Homeopathy 2012; 101(01): 28-37
DOI: 10.1016/j.homp.2011.10.002
Original Paper
Copyright © The Faculty of Homeopathy 2011

Monitoring improvement in health during homeopathic intervention. Development of an assessment tool based on Hering’s Law of Cure: the Hering’s Law Assessment Tool (HELAT)

Sarah B. Brien
1  University of Southampton, UK
Hugh Harrison
2  Watchbell House Natural Therapy Centre, 8 Lugley Street, Newport, Isle of Wight PO30 5HD, UK
June Daniels
3  The Highfield Natural Health Centre, 17 Highfield Lane, Highfield, Southampton S017 1QD, UK
George Lewith
4  Department of Primary Care, Faculty of Medicine, University of Southampton, Southampton, UK
› Author Affiliations

Subject Editor:
Further Information

Publication History

Received09 August 2010
revised14 October 2011

accepted18 October 2011

Publication Date:
21 December 2017 (online)

Introduction: Hering’s ‘Law of Cure’ is considered important in homeopathy and thought to predict a positive outcome to treatment. No formal outcome measures are currently available to monitor response to homeopathic treatment on the basis of these assumptions. We describe a simple assessment tool, the Hering’s Law Assessment Tool (HELAT) to identify and differentiate patient responses to homeopathic treatment as corresponding to Hering’s Law from other symptomatic responses. We describe the development of the tool and assess its face, content and predictive validity.

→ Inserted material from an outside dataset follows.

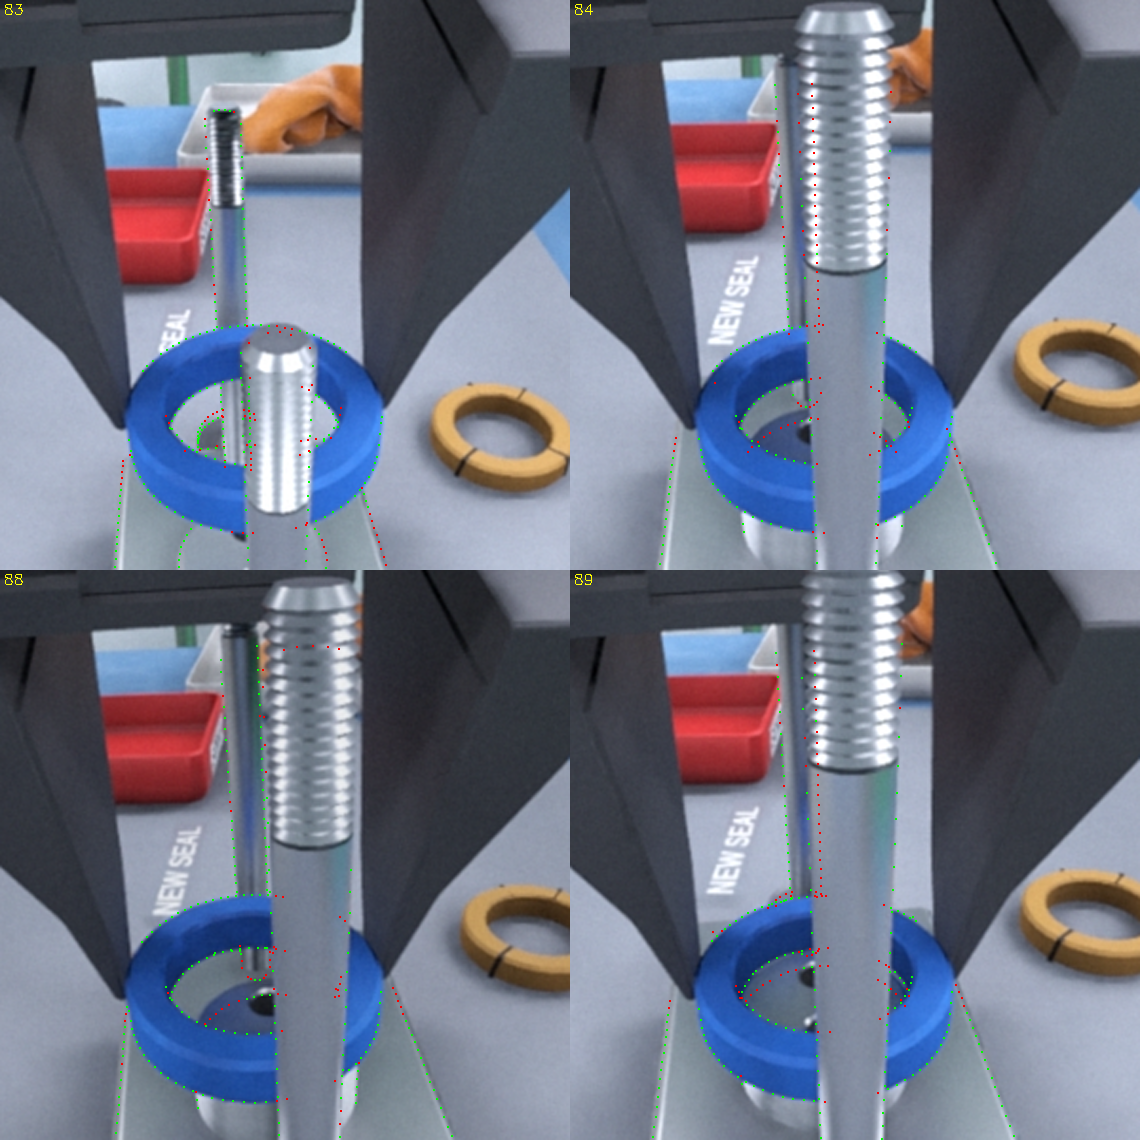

Method: The HELAT was initially developed through literature review, discussion between homeopaths and clinical experience. In phase one, the tool was reviewed by three experienced homeopaths to assess face and content validity. In phase two, we tested its predictive validity by hypothesizing that the HELAT total score may predict changes in a clinical response (using standard validated rheumatological outcome, the American College of Rheumatology (ACR)20%) in 32 patients with rheumatoid arthritis receiving homeopathic intervention over 24 weeks as part of a clinical trial.

Results: The HELAT was piloted and changed to improve face and content validity and the final version was then employed for phase two as a predictor of outcome. HELAT total score predicted patient’s clinical response (ACR20) [B = 1.142, SE = 0.462, P = 0.013] which was independent of practitioner assessing the patients treatment response [B = 1.04, SE = 1.01, P = 0.302].

Conclusion: The initial data suggests that the HELAT may hold promise for a potential clinical and research outcome measure in homeopathy. Further work is now needed to formally assess its reliability and validity for potential use in clinical practice and trials.